Elle voyait peu M. Maxwell ; il était occupé et préoccupé, et, quoiqu'il eût toujours un mot affectueux ou une caresse pour la fillette, elle soupirait après quelque chose de plus.
Rita était sombre comme un jour d'orage ; tante Éléonore était douce et bonne ; Bruce s'entendait très bien avec elle, néanmoins elle ne comprenait sans doute pas les petites filles timides et réservées, car elle ne faisait rien pour les mettre à l'aise. Mme Corvietti lui faisait peur. Que deviendrait-elle si, comme Rita, elle devait l'avoir pour professeur ?
Il n'y avait pas jusqu'aux domestiques qui l'intimidaient parce qu'ils lui parlaient toujours en souriant et qu'elle se figurait qu'ils se moquaient entre eux de son italien défectueux ; enfin tout son entourage était catholique, ce qui était encore une calamité.
Pourtant Bruce avait découvert que l'intendant de son oncle était protestant et Elsa se réjouissait de faire sa connaissance dès qu'elle aurait recouvré sa liberté.
Mme Mactavish sympathisait avec sa jeune maîtresse, mais elle n'avait pas le courage de la gronder quand elle la voyait si triste et si dépaysée.

Enfin, au bout de quelques jours, Elsa fut déclarée assez bien pour pouvoir sortir et Rita lui proposa, gracieusement du reste, de lui montrer la propriété. C'était un beau jour de mai ; une brise légère tempérait l'ardeur du soleil, et comme Roccadoro était situé au sommet d'une colline, la température était très supportable. L'atmosphère était chargée des parfums des orangers, des roses, des jasmins ; les papillons voltigeaient de fleur en fleur, les abeilles se hâtaient de recueillir leur butin embaumé et les oiseaux chantaient à plein gosier.

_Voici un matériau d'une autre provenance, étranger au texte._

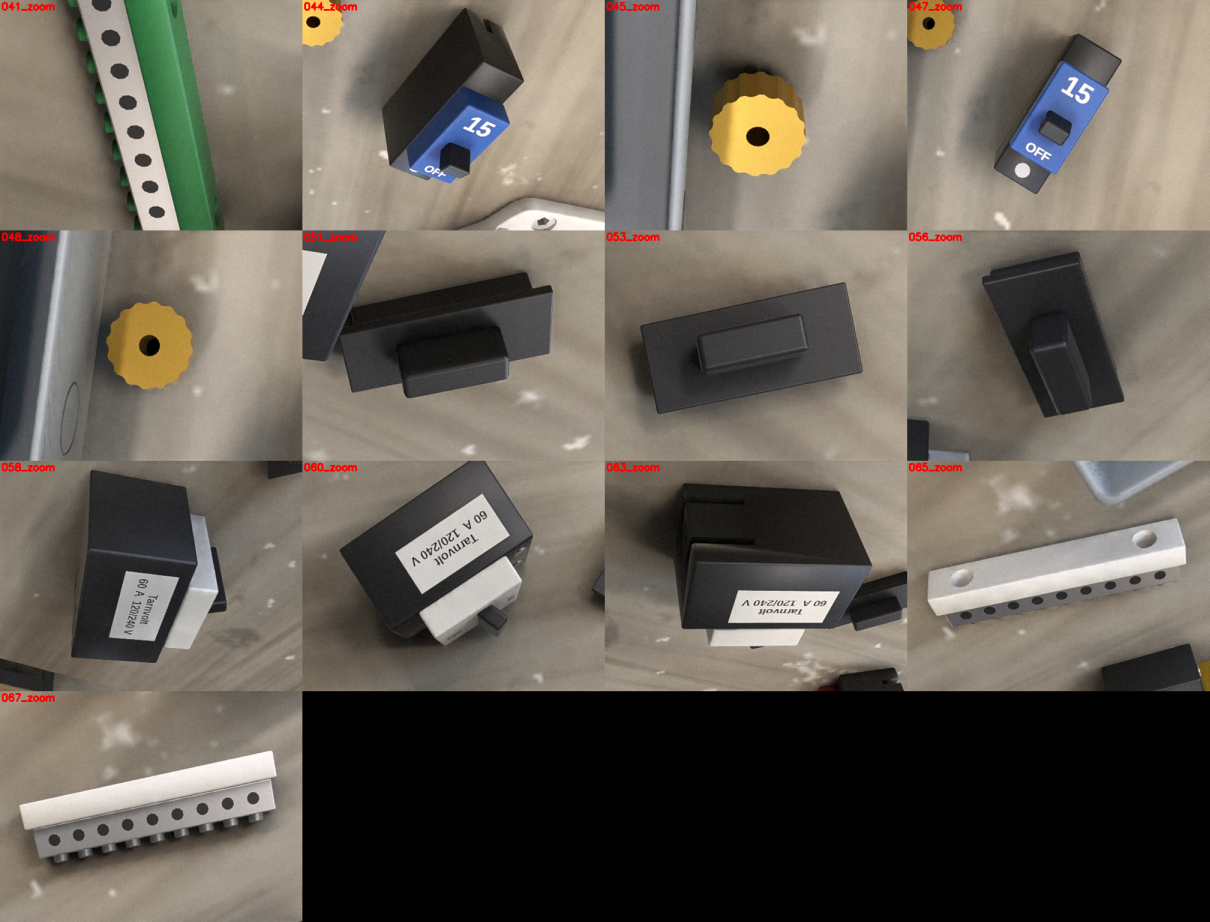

Elsa ne se lassait pas d'admirer ; ce vieux château lui semblait réunir toutes les merveilles de l'art et de la nature. Quittant les abords immédiats de la maison, les jeunes filles traversèrent un beau verger pour arriver dans un endroit moins cultivé et entouré, du moins en partie, par une palissade en assez mauvais état. Rita apprit à sa compagne que c'était la ligne de démarcation entre la propriété de son père et celle de son grand-oncle, le comte Romualdo Brindini ; ce furent tous les renseignements qu'elle donna : le sujet paraissait lui être désagréable.
Elles arrivèrent ainsi sur l'autre versant de la colline où on défonçait le terrain pour y faire un nouveau jardin potager. Bruce, en manches de chemise, une bêche à la main, travaillait sous les ordres et en compagnie de l'intendant, Henry Baldi, son nouvel ami et allié. Celui-ci n'était pas un inconnu pour Elsa, que les récits de son frère avaient disposée à aimer M. Baldi ; mais lorsqu'il s'avança pour la saluer, il le fit avec tant de bonne grâce et de simplicité que la fillette se sentit tout émue et lui tendit la main.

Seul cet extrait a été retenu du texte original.